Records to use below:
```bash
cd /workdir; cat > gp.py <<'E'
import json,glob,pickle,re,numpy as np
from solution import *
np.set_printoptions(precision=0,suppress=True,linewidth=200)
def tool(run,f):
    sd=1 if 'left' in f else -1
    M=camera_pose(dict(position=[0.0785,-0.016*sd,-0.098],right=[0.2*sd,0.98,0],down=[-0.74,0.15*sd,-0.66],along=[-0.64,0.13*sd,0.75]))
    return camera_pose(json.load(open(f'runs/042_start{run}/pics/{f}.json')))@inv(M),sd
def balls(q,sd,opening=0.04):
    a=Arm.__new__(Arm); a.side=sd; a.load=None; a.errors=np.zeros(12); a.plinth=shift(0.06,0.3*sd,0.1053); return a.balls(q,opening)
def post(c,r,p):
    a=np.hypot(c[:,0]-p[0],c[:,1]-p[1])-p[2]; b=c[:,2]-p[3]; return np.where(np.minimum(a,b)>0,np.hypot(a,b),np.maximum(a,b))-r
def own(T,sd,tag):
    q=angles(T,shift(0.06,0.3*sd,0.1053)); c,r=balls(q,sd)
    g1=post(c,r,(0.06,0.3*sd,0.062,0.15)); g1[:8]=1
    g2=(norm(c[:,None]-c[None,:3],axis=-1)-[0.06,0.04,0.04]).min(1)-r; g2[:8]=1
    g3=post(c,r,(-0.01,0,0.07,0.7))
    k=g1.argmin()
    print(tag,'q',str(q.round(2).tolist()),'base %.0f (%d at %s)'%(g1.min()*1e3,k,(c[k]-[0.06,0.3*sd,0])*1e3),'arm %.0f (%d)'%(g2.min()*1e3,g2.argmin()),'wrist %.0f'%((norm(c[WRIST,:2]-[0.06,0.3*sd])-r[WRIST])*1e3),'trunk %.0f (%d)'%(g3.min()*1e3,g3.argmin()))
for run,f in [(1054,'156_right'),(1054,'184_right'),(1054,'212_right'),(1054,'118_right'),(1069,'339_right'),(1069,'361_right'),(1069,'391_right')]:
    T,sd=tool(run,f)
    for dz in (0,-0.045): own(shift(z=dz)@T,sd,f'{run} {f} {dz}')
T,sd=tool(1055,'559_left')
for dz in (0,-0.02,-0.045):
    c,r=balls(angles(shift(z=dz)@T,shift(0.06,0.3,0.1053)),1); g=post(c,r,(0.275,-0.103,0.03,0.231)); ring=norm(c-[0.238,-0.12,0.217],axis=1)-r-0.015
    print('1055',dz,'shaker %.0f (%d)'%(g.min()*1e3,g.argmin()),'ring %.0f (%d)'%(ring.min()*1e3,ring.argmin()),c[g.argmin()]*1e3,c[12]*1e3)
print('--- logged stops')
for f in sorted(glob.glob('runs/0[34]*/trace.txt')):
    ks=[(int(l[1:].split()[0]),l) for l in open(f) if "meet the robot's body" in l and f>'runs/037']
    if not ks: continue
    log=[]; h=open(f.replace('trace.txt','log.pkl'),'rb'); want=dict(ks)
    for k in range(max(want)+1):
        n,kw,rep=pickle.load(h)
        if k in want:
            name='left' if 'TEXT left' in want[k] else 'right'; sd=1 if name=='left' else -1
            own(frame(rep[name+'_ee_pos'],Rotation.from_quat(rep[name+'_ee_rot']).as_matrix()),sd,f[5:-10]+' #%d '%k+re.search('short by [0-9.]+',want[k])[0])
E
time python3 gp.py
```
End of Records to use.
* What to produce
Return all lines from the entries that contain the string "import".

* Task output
import json,glob,pickle,re,numpy as np
from solution import *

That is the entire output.